Awaker2.5-VL: Stably Scaling MLLMs with Parameter-Efficient Mixture of Experts (2411.10669v1)

Abstract: As the research of Multimodal LLMs (MLLMs) becomes popular, an advancing MLLM model is typically required to handle various textual and visual tasks (e.g., VQA, Detection, OCR, and ChartQA) simultaneously for real-world applications. However, due to the significant differences in representation and distribution among data from various tasks, simply mixing data of all tasks together leads to the well-known``multi-task conflict" issue, resulting in performance degradation across various tasks. To address this issue, we propose Awaker2.5-VL, a Mixture of Experts~(MoE) architecture suitable for MLLM, which acquires the multi-task capabilities through multiple sparsely activated experts. To speed up the training and inference of Awaker2.5-VL, each expert in our model is devised as a low-rank adaptation (LoRA) structure.

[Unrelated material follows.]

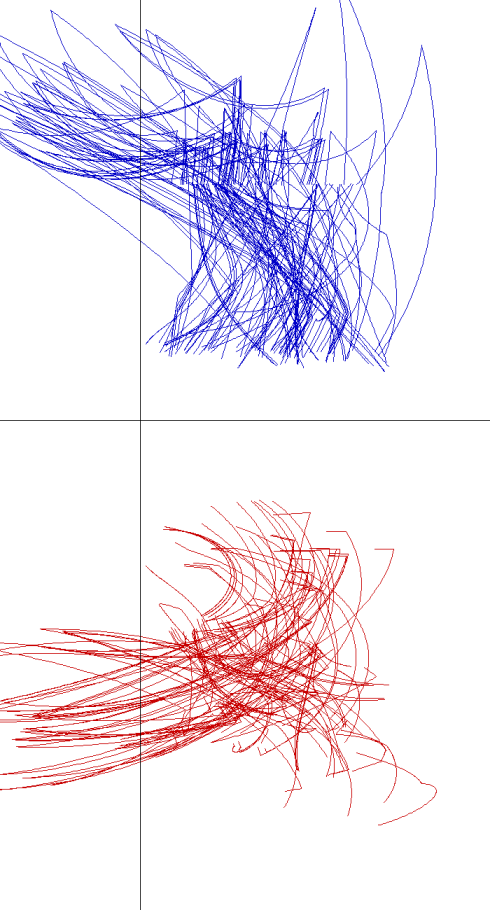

Extensive experiments on multiple latest benchmarks demonstrate the effectiveness of Awaker2.5-VL. The code and model weight are released in our Project Page: https://github.com/MetabrainAGI/Awaker.

Awaker2.5-VL: Addressing Multi-Task Conflict in Multimodal LLMs through a Mixture of Experts Architecture

The paper presents Awaker2.5-VL, a Multimodal LLM (MLLM) that employs a Mixture of Experts (MoE) architecture to tackle the challenges associated with handling diverse textual and visual tasks. As a response to the prevalent "multi-task conflict" issue—wherein performance degrades across various tasks due to the heterogeneity in data representation and distribution—the authors propose a method to enhance the task-specific capabilities of MLLMs.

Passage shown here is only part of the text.